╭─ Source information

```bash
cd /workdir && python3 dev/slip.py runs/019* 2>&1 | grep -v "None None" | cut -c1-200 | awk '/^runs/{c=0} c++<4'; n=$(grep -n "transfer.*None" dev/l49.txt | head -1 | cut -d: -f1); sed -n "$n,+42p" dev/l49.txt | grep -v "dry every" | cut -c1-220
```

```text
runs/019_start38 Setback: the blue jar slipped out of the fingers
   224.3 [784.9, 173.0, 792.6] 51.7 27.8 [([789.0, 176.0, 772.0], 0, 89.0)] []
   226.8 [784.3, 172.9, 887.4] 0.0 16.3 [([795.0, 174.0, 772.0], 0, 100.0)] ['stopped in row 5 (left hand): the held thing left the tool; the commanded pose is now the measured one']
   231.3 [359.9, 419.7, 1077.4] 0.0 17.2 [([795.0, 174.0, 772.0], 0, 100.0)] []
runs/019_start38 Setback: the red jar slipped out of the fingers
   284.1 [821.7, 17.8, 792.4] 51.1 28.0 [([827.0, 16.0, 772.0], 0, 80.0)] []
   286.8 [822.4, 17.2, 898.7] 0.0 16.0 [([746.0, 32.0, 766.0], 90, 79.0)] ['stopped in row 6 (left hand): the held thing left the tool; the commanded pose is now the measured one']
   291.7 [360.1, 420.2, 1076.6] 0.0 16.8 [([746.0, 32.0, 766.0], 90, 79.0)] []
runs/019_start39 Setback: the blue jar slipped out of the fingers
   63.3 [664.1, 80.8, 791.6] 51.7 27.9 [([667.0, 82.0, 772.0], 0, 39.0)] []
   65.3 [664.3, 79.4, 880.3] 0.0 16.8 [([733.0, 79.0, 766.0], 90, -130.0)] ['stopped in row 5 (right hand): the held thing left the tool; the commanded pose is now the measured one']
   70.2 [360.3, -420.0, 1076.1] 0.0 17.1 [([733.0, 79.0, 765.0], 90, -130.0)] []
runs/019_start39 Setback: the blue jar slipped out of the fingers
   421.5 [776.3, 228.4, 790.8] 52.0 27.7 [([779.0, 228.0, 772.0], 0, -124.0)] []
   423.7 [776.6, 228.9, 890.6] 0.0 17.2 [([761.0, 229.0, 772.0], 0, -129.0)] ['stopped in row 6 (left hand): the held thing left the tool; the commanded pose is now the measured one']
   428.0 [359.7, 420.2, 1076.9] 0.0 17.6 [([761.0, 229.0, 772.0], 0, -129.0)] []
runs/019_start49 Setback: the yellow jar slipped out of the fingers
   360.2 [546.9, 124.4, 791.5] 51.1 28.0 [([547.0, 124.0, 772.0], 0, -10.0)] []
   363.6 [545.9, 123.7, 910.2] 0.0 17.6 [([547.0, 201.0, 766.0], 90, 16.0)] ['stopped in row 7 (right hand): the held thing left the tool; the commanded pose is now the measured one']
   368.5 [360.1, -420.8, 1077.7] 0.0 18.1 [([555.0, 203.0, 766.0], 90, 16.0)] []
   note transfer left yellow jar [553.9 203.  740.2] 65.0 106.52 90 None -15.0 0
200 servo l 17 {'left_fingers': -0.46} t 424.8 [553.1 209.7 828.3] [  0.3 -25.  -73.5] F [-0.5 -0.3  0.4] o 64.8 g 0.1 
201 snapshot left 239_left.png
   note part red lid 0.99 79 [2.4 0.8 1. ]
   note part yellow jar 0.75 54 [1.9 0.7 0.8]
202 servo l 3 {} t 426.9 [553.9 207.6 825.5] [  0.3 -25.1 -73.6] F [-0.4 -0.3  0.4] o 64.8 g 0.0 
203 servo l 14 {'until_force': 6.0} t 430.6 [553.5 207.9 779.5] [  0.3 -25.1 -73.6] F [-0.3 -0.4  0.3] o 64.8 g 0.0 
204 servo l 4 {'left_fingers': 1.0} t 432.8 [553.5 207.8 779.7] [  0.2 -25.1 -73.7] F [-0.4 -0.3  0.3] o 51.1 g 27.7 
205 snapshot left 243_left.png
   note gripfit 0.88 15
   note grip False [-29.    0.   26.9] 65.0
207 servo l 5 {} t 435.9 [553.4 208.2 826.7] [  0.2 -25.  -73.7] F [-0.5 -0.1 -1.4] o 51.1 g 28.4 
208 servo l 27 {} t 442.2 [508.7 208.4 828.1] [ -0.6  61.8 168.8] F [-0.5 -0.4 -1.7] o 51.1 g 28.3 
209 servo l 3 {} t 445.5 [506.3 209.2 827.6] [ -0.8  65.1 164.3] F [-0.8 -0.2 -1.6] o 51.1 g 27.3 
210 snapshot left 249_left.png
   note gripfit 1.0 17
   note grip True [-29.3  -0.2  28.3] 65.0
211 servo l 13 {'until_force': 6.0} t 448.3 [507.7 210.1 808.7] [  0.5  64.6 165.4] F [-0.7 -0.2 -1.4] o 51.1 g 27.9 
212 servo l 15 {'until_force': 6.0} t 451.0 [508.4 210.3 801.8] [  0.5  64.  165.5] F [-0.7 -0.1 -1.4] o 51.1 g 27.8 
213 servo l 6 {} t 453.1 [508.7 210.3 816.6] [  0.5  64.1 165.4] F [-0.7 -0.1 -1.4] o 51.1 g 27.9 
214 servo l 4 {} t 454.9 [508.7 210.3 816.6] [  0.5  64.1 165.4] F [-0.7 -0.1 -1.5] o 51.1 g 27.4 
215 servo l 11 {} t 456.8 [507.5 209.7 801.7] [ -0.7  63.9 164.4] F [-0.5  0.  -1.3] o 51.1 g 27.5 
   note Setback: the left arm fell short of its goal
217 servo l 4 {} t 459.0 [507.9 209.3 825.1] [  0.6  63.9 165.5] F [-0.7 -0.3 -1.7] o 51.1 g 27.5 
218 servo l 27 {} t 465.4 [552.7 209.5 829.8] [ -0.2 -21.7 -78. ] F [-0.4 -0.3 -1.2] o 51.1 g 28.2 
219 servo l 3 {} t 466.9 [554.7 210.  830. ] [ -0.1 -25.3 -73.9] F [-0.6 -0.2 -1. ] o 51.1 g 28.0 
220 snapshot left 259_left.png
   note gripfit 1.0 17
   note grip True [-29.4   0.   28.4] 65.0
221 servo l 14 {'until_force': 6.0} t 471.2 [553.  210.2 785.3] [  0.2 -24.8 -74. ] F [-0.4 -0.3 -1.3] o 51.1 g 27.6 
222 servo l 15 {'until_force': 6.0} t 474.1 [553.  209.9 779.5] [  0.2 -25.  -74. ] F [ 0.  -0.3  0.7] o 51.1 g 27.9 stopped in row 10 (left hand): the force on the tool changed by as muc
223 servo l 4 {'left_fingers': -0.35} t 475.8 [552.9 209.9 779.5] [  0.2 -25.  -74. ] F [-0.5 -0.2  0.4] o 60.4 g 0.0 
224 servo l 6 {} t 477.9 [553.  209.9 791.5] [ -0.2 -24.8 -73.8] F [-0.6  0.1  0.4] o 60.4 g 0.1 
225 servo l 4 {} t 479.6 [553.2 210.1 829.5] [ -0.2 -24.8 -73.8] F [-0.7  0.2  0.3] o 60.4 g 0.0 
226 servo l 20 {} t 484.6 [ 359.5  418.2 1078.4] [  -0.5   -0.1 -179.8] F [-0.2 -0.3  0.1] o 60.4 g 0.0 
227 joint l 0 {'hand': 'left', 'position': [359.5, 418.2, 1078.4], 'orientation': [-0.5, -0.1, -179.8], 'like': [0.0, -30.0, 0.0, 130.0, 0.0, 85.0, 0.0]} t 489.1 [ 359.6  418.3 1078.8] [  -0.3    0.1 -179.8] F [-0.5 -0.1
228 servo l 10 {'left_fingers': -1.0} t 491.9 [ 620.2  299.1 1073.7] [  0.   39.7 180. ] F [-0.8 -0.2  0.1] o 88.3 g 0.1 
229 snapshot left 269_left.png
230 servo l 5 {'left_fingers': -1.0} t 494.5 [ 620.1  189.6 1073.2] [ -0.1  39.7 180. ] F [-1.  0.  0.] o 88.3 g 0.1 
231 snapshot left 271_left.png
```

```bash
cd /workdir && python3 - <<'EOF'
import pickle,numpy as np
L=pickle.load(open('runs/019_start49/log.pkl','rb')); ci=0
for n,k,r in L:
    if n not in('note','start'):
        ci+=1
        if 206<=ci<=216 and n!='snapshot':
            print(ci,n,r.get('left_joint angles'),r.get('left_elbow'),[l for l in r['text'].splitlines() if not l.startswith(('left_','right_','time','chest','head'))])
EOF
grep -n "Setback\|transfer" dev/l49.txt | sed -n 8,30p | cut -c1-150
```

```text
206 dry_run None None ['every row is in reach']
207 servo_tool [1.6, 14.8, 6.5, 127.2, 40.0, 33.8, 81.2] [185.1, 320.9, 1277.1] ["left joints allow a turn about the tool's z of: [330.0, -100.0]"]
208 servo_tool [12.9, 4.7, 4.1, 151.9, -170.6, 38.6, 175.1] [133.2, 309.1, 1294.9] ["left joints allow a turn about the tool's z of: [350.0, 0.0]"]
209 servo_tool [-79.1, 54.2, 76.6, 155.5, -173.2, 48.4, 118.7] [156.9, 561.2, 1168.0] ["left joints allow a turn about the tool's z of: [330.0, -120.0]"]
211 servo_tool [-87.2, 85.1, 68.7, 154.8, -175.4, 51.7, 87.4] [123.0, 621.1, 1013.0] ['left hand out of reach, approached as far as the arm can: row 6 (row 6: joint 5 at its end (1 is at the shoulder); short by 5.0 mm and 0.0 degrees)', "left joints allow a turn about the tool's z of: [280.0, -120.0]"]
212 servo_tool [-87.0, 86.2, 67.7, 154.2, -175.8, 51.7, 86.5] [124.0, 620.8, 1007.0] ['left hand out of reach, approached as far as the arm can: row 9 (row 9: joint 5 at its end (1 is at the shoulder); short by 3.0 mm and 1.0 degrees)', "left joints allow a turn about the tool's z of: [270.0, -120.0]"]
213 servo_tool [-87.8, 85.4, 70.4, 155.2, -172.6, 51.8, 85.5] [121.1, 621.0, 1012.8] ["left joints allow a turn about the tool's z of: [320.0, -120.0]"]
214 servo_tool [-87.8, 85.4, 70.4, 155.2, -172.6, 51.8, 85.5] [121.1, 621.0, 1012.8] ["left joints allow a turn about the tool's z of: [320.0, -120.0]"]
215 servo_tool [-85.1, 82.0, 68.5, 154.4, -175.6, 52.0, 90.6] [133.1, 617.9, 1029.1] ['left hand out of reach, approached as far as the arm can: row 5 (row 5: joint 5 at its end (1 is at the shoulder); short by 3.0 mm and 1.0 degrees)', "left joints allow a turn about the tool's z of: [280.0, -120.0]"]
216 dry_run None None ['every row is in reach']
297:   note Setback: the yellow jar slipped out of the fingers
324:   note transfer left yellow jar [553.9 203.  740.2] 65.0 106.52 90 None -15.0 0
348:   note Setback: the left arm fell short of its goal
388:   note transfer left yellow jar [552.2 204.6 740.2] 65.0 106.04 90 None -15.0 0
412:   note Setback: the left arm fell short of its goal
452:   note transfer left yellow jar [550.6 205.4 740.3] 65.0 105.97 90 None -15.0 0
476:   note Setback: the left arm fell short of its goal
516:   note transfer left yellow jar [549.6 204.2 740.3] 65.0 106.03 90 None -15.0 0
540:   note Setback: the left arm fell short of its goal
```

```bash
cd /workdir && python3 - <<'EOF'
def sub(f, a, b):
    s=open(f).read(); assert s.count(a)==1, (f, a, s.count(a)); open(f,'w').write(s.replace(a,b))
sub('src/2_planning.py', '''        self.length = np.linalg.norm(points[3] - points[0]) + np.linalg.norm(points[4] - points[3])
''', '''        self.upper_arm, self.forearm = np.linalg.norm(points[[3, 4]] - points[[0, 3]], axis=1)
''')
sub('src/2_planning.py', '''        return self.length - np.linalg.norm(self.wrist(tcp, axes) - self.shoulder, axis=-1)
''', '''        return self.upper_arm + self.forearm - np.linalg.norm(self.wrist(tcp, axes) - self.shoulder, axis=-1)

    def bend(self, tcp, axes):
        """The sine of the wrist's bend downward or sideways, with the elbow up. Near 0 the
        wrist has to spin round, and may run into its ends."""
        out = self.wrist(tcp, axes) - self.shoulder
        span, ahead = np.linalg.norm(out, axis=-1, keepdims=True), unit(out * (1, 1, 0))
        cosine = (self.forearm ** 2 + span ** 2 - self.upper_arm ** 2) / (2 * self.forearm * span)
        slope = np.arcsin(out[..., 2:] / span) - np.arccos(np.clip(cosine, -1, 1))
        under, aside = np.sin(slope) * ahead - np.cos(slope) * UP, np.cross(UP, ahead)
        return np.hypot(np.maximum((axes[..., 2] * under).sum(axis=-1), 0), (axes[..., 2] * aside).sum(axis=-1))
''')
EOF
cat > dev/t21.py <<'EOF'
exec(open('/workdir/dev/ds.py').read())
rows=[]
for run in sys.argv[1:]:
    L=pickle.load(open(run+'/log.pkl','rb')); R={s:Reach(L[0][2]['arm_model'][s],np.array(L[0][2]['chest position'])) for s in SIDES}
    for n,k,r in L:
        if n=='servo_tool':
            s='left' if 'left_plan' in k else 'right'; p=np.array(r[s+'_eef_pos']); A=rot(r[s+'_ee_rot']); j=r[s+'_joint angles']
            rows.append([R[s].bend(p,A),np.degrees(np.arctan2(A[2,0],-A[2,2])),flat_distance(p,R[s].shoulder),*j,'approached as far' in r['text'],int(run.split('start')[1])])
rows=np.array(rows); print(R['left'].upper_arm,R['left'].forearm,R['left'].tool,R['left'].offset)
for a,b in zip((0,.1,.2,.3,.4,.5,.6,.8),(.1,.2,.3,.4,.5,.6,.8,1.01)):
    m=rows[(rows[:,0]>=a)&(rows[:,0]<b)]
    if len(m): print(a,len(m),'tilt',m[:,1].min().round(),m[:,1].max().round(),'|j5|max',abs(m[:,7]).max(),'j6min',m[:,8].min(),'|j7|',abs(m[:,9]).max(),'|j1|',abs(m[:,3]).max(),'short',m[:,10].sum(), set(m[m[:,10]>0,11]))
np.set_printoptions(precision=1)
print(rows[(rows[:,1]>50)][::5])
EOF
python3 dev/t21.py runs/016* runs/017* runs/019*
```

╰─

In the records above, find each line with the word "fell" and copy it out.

   note Setback: the left arm fell short of its goal
348:   note Setback: the left arm fell short of its goal
412:   note Setback: the left arm fell short of its goal
476:   note Setback: the left arm fell short of its goal
540:   note Setback: the left arm fell short of its goal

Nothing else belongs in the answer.